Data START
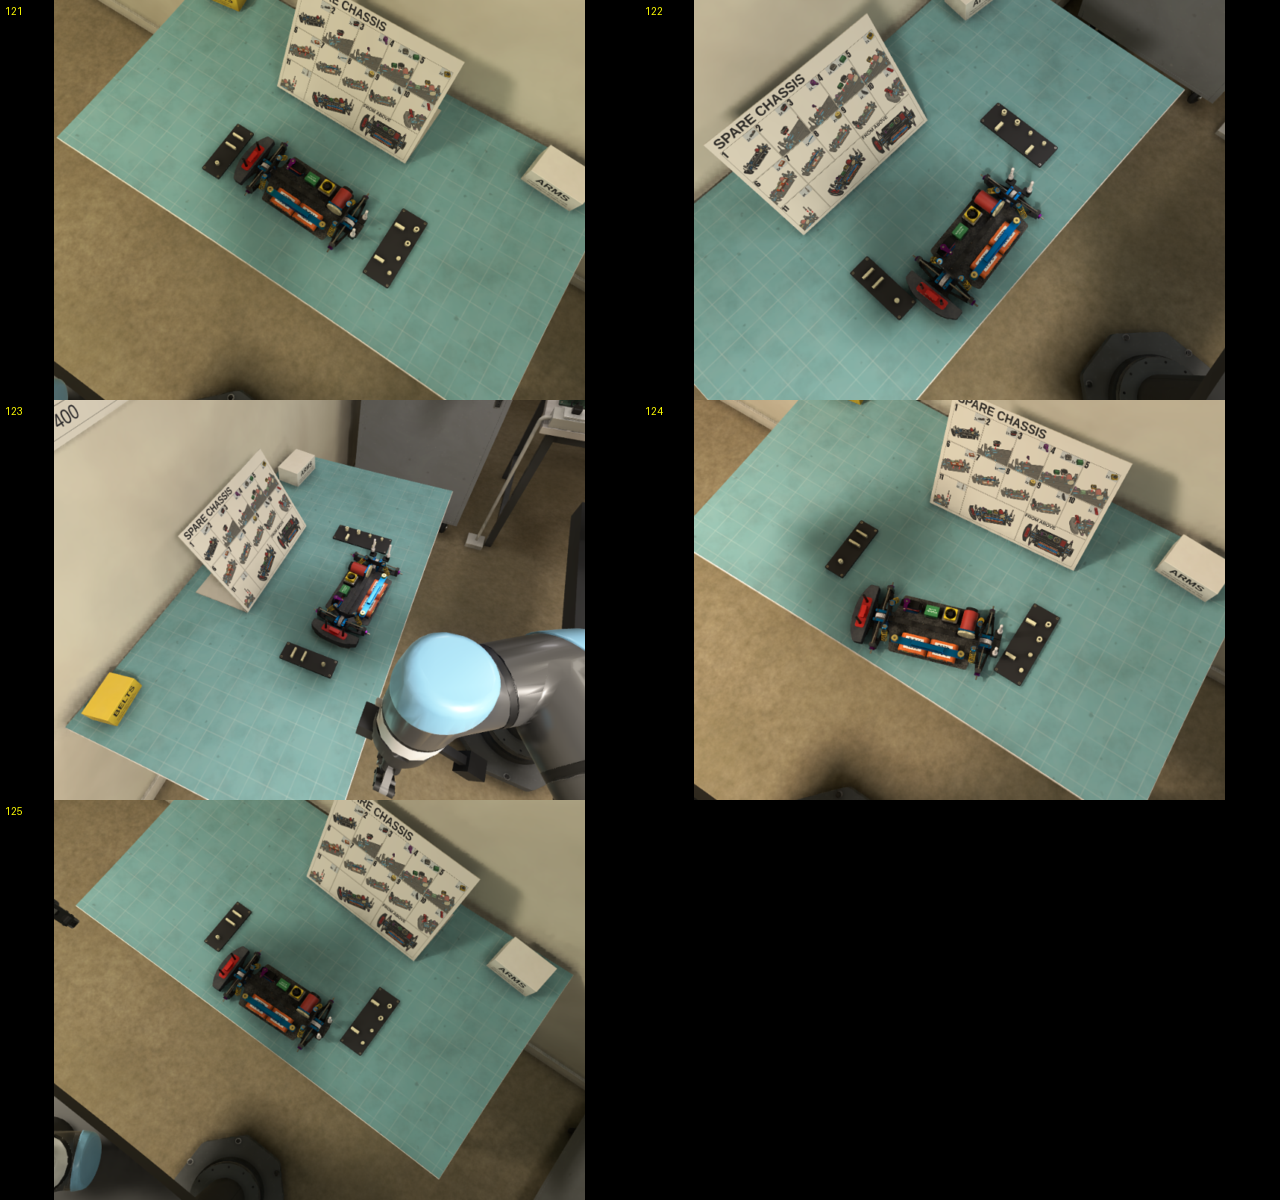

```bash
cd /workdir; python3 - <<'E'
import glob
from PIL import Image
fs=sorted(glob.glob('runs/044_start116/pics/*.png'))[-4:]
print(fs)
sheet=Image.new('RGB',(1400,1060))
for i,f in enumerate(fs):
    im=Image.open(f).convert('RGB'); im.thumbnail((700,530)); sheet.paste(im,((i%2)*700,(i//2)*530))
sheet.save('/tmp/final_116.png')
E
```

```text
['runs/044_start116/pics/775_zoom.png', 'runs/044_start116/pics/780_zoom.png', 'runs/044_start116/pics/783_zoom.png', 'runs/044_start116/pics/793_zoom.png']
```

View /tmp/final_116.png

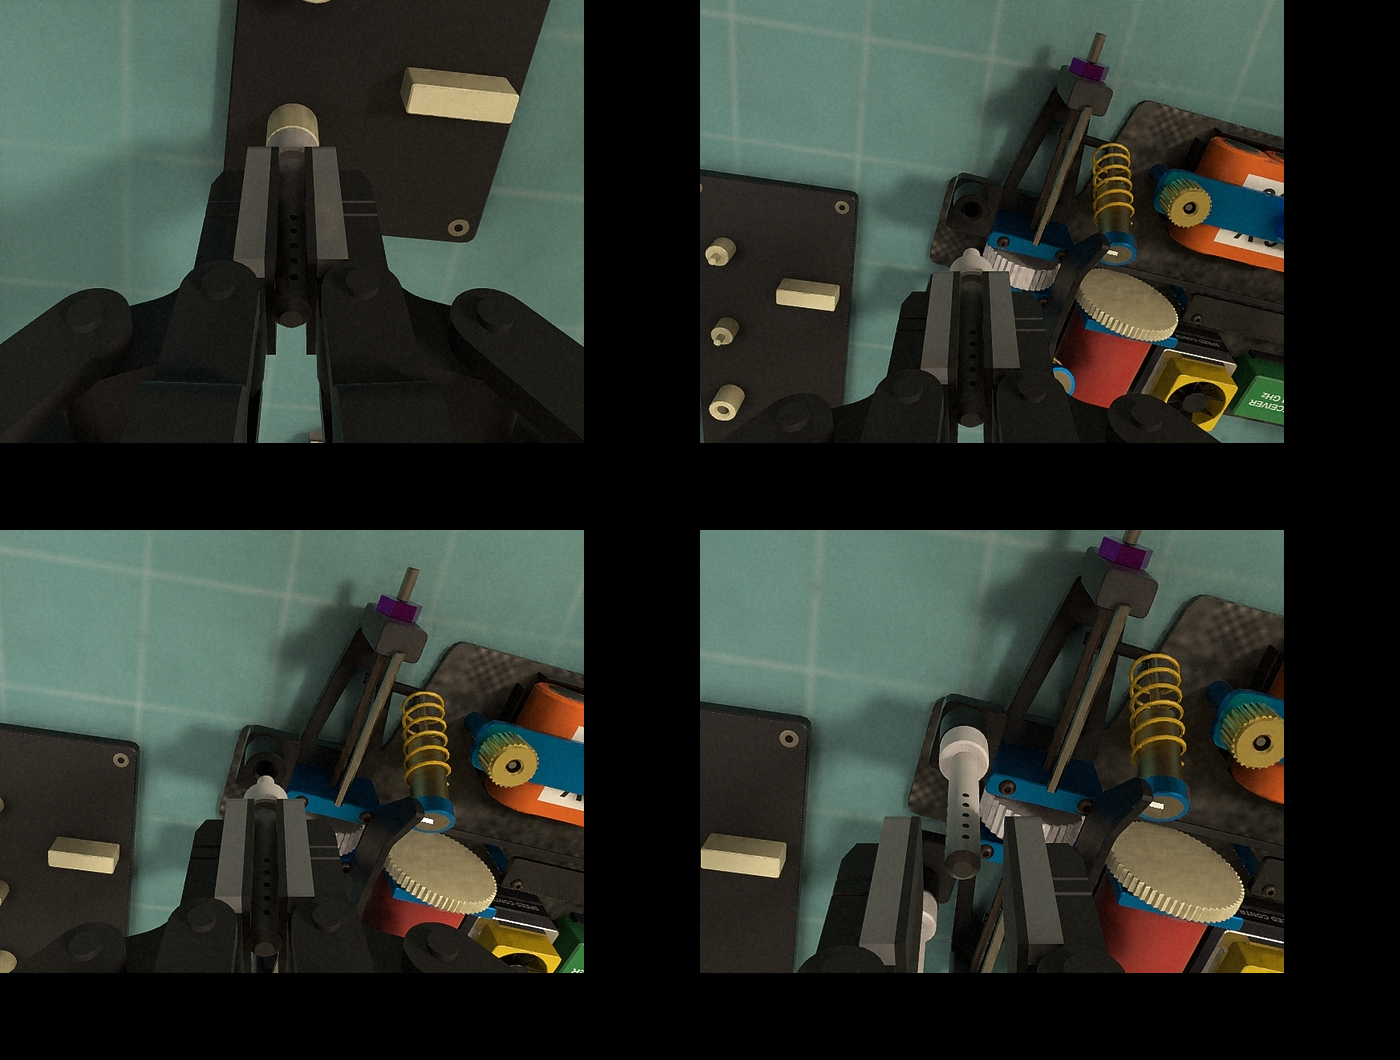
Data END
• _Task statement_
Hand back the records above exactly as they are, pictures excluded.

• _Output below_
```bash
cd /workdir; python3 - <<'E'
import glob
from PIL import Image
fs=sorted(glob.glob('runs/044_start116/pics/*.png'))[-4:]
print(fs)
sheet=Image.new('RGB',(1400,1060))
for i,f in enumerate(fs):
    im=Image.open(f).convert('RGB'); im.thumbnail((700,530)); sheet.paste(im,((i%2)*700,(i//2)*530))
sheet.save('/tmp/final_116.png')
E
```

```text
['runs/044_start116/pics/775_zoom.png', 'runs/044_start116/pics/780_zoom.png', 'runs/044_start116/pics/783_zoom.png', 'runs/044_start116/pics/793_zoom.png']
```

View /tmp/final_116.png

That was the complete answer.